But that’s equally true on the other side. What holds this other side together at this point historically is the WSF. If that splits apart, we’ll still have action — an action here, an action there — but each action will be different, and against each other, and it’s sure to lose. So, action: Yes, of course. But the action has to be matured and gestated, and this is the place where that is happening.

Arundhati Roy: “North and South”

Does North and South exist?
Roy: I think as a writer you have to understand that there’s the North and South in every little thing. Whether you live in the North or in the South, people generally fall into two kinds of categories: one that is comfortable with power, and one that has a naturally adversarial relationship with power. Would I write differently if I were in the North? I’ve never been in Egypt, or what they call the Middle East, but certainly growing up in India, whatever is happening now, you still know that the wilderness of the mind exists. The possibilities of what, in the WSF you call another world — the seeds of that world exist here.

But in the North you have to reinvent that world, because it has vanished. You have to reinvent that way of thinking. The fact that it’s not signposted, or barcoded, or broken down completely. It is as if there is only one dominant way of being. It’s like the dangers of being very famous, or very successful. You stop thinking that there are other possibilities, or other ways of being — of taking risks.

In India you have people whose entire life’s enterprise is to stand on one leg in the Himalayas and achieve nirvana, and you can tell them that they can’t live without Coca-Cola, or water must be privatised, but you won’t even get to base one of the argument, because there’s an infinite other world that exists. And that other world has brutalities and tragedies and cruelties, but it also has the wilderness of the mind. It also has the wilderness of the imagination.

This wilderness is vital, but can also be essentialised — made “wondrous”. Said argued strongly against what he saw as the condescension of Orientalism, and yet there is something here, isn’t there?
Roy: I see completely what you mean. I have almost the opposite experience. When you go to a Western country — the first time I went to a Western country — you feel paralysed, because the efficiency is so Satanic almost. You go into a shop and you want to buy a soap and there are so many soaps you just come out saying “I cannot, I don’t want to!”

Or you try to ask for coffee and they say, this coffee, that coffee, brown sugar, white sugar, this bread, that bread. You come from here and you can’t function. It’s so frightening. Doors that open on their own: the inhumanness of it all. And yet, the point is that there is huge brutality here, huge callousness, huge hellishness, but there is an immense humanness too. I think what you learn if you live in a place like this — of course, you know more and you understand less and less as you grow older — is that there is a space for unpredictability.

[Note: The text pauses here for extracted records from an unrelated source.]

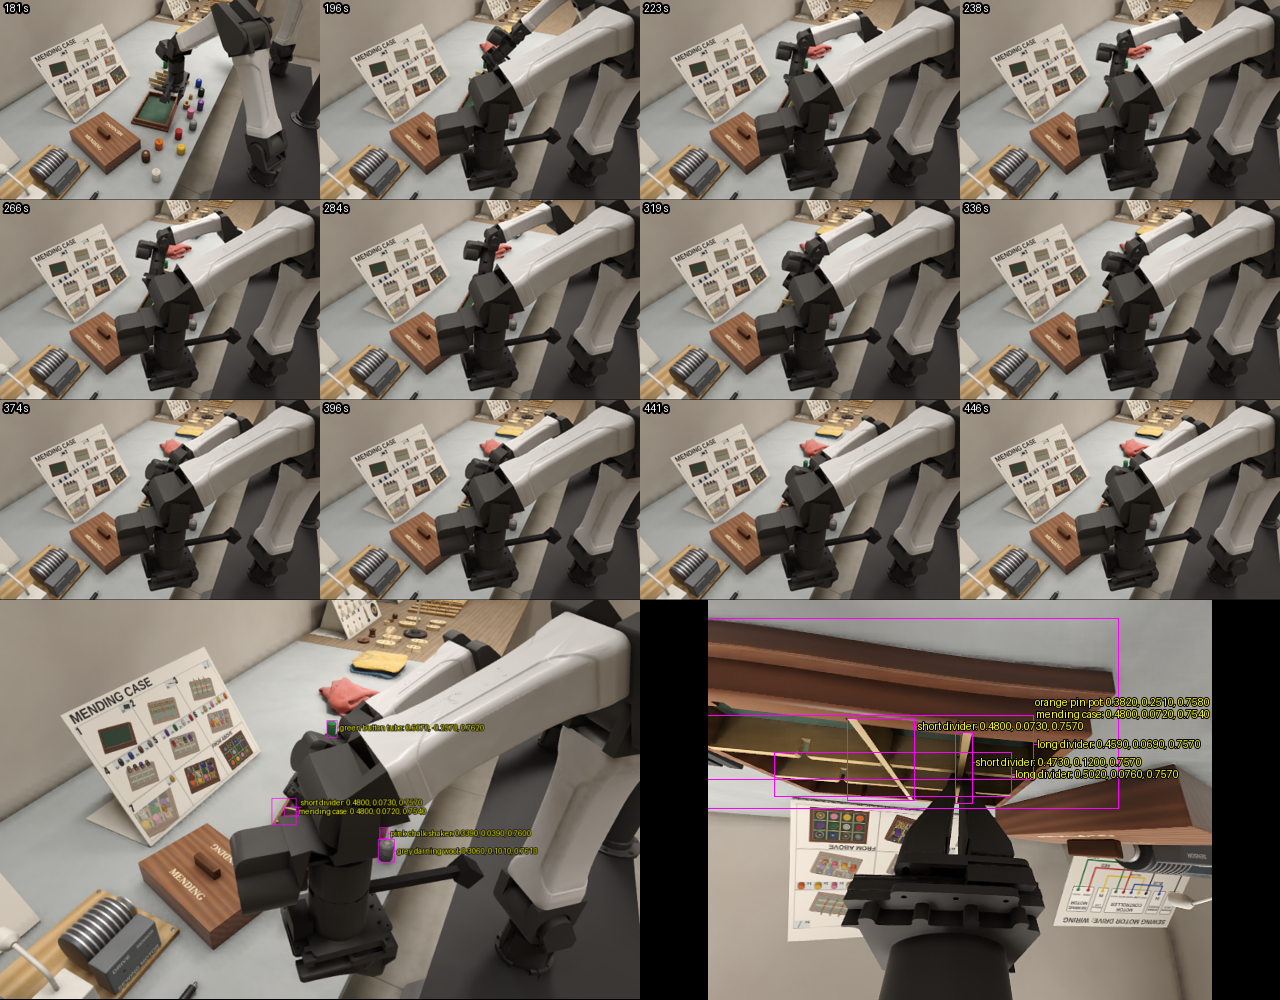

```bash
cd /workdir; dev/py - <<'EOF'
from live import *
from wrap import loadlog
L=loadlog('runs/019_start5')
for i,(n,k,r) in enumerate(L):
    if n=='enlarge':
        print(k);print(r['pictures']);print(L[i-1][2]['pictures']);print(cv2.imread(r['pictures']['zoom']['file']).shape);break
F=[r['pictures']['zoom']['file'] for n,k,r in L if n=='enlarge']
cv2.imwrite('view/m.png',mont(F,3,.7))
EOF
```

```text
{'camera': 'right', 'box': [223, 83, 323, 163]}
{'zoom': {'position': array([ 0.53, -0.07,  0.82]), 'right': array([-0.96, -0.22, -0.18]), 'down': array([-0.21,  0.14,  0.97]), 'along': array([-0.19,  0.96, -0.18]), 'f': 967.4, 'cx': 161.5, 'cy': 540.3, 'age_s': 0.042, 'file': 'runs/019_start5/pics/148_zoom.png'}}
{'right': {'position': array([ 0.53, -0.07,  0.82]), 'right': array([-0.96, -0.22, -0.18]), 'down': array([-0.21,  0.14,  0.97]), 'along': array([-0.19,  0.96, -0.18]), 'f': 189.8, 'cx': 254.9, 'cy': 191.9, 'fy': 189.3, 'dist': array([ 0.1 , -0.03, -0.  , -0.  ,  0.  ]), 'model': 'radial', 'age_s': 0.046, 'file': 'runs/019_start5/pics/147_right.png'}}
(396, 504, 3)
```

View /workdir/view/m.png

I remember a friend of mine who is a mountaineer, campaigning: there is one mountain in the Himalayas, one mountain which hadn’t been climbed, and someone wanted to arrange an expedition, and these guys were campaigning saying “Let it be! Let’s leave just one mountain unclimbed. Let’s just not try to understand everything, and extract everything, and exploit everything, and make everything efficient!”

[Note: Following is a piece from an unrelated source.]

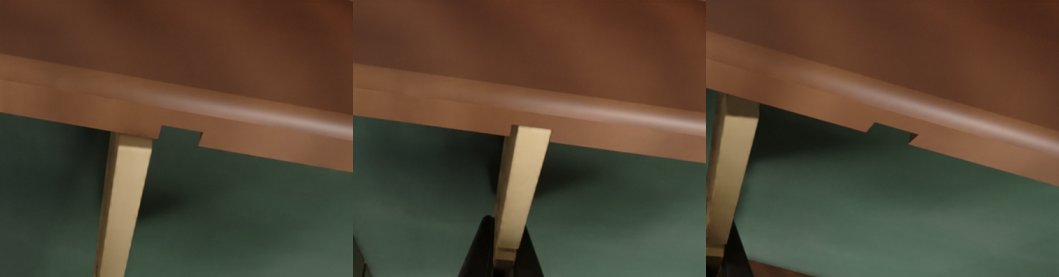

I suppose they are two different ideologies. It’s hard to explain except as two completely different kinds of instincts. And unfortunately the aggression of one has led to the whole of humankind having a different history, because that aggression and that inquiry and scientific nature has led to exploration, which led to colonialism, and imperialism, and the domination of one kind of life.

How can development — the eradication of poverty and discrimination — be pursued in such a way that protects the humanity of the South?
Roy: It’s a very difficult question. It’s impossible for somebody like me. The pressure that’s pulling me out is something that’s very tangible. I write. And I’ve never written for any reason other than because that’s what I do. The reward for that comes in such a material way. It’s money. I keep saying that in the world in which I live I watch the poor being stuffed into crevices like lice as my bank account burgeons. Suddenly I began to feel that every feeling in The God of Small Things was traded for a silver coin, and you become like a little silver figurine, when really what you want is to say, “I wrote The God of Small Things, will you give me lunch?” You don’t want to be rewarded in any other way.

But you are, because that’s the way the system works. So how do you deal with it when you don’t believe in charity, but you believe in political things? When you know that charity breaks that. You are trapped in a situation that is very, very strange. It is a dilemma that many of us face. But if I was living in the West, it’s accepted — Okay, so you made it, you’re famous, you’ve got money, you can buy a Mercedes-Benz.

But here, you don’t want those things. You’ve no use really for it. You are surrounded by horror and beauty and tragedy — life to the edge of your fingernails. When I’m in that place, where you touch life so deeply with your work, so urgently: those are incredible rewards.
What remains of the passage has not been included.